I called Mothers against Drunk Driving (MADD) in Houston, Texas, which keeps track of alcohol-related accidents. They told me that they assumed the story to be true—but even they could provide no further details.
Yet, in April 1987—seven months after the Ann Landers’s column—I received a letter from a Covina, California, reader who had heard a variation of “The Body on the Car” told at a Students against Drunk Driving (SADD) presentation. In this version, the wife goes out for the morning newspaper and discovers the “embedded” body, while her husband, still passed out from the night before, is lying on the living-room couch. Either other versions of the story had been circulating, or the one in the Ann Landers column was acquiring variations from repetitions.
Another letter sent in the spring of’87 reported “The Body on the Car” told in Carbondale, Illinois. One slight variation here: she was a seven-year-old girl.
The notion implied in all versions that a young child was out on the streets at 2:00 A.M.

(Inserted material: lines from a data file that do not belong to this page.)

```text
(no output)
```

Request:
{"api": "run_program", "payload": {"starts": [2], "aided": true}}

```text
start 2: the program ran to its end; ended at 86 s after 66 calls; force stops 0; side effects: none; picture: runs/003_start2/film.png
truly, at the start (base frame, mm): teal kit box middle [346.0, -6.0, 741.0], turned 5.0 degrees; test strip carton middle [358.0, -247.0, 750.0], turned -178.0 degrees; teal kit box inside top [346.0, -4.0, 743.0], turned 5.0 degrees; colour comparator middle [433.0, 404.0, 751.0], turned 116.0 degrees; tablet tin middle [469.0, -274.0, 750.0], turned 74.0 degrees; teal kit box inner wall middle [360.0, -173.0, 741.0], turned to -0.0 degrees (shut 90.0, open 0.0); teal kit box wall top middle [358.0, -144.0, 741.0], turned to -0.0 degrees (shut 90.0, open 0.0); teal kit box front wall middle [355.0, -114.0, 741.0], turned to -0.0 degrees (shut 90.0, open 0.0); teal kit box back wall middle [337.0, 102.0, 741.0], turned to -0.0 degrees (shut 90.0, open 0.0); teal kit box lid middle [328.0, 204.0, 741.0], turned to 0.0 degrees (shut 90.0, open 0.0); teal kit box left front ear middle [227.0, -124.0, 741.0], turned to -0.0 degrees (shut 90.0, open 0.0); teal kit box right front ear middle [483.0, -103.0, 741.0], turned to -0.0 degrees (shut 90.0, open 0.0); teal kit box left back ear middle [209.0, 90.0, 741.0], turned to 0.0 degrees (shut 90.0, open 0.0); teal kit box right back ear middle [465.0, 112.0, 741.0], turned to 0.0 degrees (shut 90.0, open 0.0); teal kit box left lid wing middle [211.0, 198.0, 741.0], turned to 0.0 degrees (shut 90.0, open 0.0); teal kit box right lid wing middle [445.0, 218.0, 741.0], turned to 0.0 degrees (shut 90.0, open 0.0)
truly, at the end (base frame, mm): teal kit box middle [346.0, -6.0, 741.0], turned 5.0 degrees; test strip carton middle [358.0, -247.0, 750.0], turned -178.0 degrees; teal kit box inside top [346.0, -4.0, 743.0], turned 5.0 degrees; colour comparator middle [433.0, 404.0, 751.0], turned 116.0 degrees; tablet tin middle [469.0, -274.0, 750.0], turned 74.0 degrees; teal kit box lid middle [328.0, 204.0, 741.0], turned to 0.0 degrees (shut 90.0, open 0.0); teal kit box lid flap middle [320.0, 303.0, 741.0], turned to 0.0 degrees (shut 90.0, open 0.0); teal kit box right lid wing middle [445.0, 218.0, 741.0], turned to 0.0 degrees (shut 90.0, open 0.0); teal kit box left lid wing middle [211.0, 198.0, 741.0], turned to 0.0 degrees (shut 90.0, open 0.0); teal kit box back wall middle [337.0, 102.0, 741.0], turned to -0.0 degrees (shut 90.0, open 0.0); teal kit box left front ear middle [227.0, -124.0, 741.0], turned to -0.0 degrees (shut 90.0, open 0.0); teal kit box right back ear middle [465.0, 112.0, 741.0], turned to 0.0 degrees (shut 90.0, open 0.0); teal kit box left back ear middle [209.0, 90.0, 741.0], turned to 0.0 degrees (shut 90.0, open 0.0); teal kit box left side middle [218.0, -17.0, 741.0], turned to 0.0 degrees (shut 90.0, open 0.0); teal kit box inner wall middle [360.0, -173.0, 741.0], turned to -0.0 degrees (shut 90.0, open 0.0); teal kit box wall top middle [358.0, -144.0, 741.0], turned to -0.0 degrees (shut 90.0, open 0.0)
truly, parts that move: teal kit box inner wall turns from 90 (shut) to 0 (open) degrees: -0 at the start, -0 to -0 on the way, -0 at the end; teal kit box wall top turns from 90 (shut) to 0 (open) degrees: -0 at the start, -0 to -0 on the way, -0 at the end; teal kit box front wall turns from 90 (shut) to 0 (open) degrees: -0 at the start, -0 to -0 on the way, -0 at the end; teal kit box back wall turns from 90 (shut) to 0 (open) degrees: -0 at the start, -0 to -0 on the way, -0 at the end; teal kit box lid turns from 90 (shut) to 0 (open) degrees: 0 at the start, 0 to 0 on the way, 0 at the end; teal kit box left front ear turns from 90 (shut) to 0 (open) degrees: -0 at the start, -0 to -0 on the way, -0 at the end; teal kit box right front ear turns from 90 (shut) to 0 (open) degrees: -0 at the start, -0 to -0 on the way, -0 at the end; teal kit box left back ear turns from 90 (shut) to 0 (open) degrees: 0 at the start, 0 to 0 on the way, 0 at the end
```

seems farfetched. We’re asked to believe that the girl became integrated with the car’s grillwork (like the VW Bug in the preceding legend) instead of being hurled through the air, which is what normally happens in a head-on collision with a pedestrian. We’re also supposed to accept the idea that the driver was so drunk, he didn’t notice that he’d just hit a young child—nor did anyone else on the road—as he drove around town with her riding on his car like a hood ornament. Yet, this semiconscious man was still alert enough to park his car in the garage without incident.
The fainting woman is another familiar touch of urban-legend fantasy, as is the unlikely detail that the
driver was up bright and early for work the day after his adventurous night.
One reader sending me the clip added the footnote, “Please, Ann, tell us it’s just a story.” Several others sent me copies of their own letters to Ann Landers, tipping her off that it smelled like a legend to them. But as far as I know, there has been no disclaimer for this one in any subsequent Ann Landers column.
I suppose I cannot blame Ann; she really wasn’t the first to spread the story. A reader wrote to me some weeks before the Ann Landers column (letter dated August 27, 1986) that she had heard it told in Santa Monica, California. At this time, it was attributed to the traditional “friend of a friend” and had the variation of the man himself making the discovery. He goes to a party, where he gets drunk. His host and hostess try to make him stay over, but he insists on driving home. In the morning, he returns to his car and sees “draped across the hood … a dead body.”
The day after most of the above discussion appeared in my column (in late March 1987), Professor Malcolm K. Shuman of the Museum of Geoscience at Lousiana State University in Baton Rouge wrote. He remembers reading a story very similar to the legend while browsing through the comic-book collection of a younger cousin some thirty years ago (“ca. 1953, give or take a couple of years”).
As Professor Shuman recalls the horror-comic episode, a man driving on a highway (fast, but not under the influence) is well aware that he has struck a pedestrian but decides to ignore the accident and drive on. But in the next town, an angry crowd stops him when they see the dead pedestrian caught between bumper and grill. So the hit-and-run element of the story seems to have existed much earlier than the 1980s, although the ultimate source of all details in “The Body on the Car” is still obscure
.
Considering all these references to “The Body on the Car”—yes, folks, I do believe that Ann Landers fell for a legend, although her motives were only the best. After all, the reason so many grisly urban legends like this one continue to circulate is that they teach us worthwhile lessons in highly dramatic ways. The warning contained in “The Body on the Car” story should certainly be heeded, but that does not mean that the incident is true.
Moral(s):
Don’t drink and drive. But don’t believe all the scare stories you hear, either.